Les territoires ultramarins disposent désormais de projections climatiques à haute résolution adaptées à leur échelle. L’annonce a été faite lundi 3 mars par Météo-France. Objectif : fournir aux collectivités des indicateurs précis pour bâtir leurs politiques d’adaptation face au réchauffement.
Des outils pour anticiper un réchauffement durable
À l’horizon 2100, les données sont sans appel. À Mayotte, le nombre de jours dépassant 32°C pourrait atteindre 200 par an, contre une trentaine aujourd’hui. En Guadeloupe, les journées très chaudes à 33°C ou plus passeraient de trois à cinq actuellement à 85 ou 90 par an. En Guyane, les nuits supérieures à 24°C grimperaient jusqu’à 230 par an, contre moins de dix aujourd’hui sur le littoral.
Ces projections s’appuient sur la Trajectoire de réchauffement de référence pour l’adaptation au changement climatique, cadre retenu par le gouvernement pour préparer la France à un scénario de +4°C en 2100 par rapport à l’ère préindustrielle. Dans les Outre-mer, le réchauffement projeté varie selon les territoires, de +2,3°C en Polynésie française à +3,5°C en Guyane.
Les indicateurs pour les Antilles sont désormais accessibles sur le portail DRIAS. Ils complètent ceux déjà publiés pour La Réunion, Mayotte, la Guyane et la Nouvelle-Calédonie. Ceux concernant les principales îles de Polynésie française seront disponibles fin mars.

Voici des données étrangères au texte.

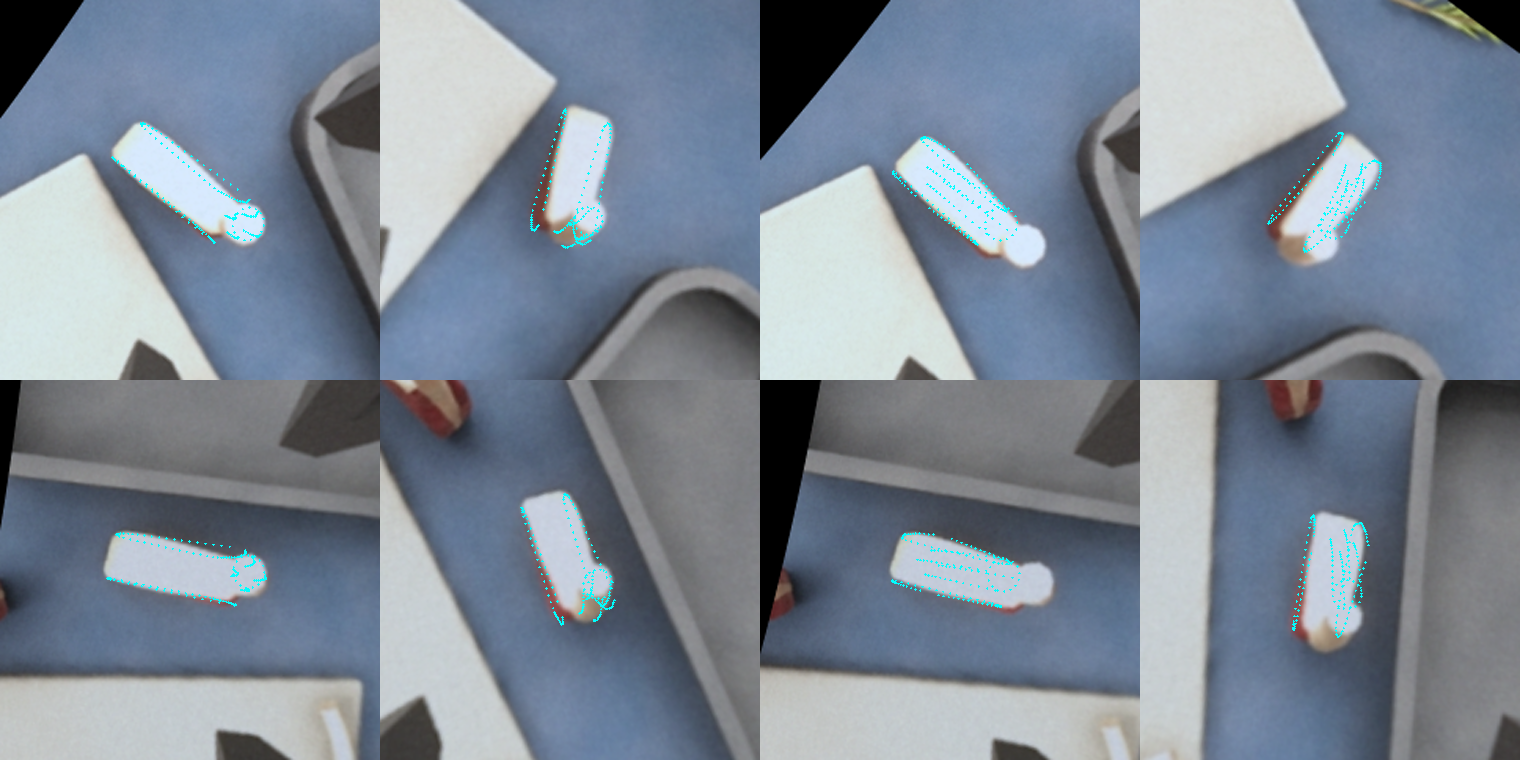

Mobilisant 40 experts pendant 18 mois, ces simulations ont nécessité des calculs massifs sur les supercalculateurs de Météo-France. L’établissement évoque une véritable opération de rattrapage pour des territoires longtemps absents des grands exercices de modélisation.
Ces données constituent un outil stratégique pour les collectivités ultramarines. Urbanisme, gestion de l’eau, santé publique, agriculture ou infrastructures devront désormais intégrer ces projections. Car si le niveau de réchauffement y est parfois inférieur à celui de l’Hexagone, la vulnérabilité des territoires insulaires et tropicaux impose une anticipation rigoureuse.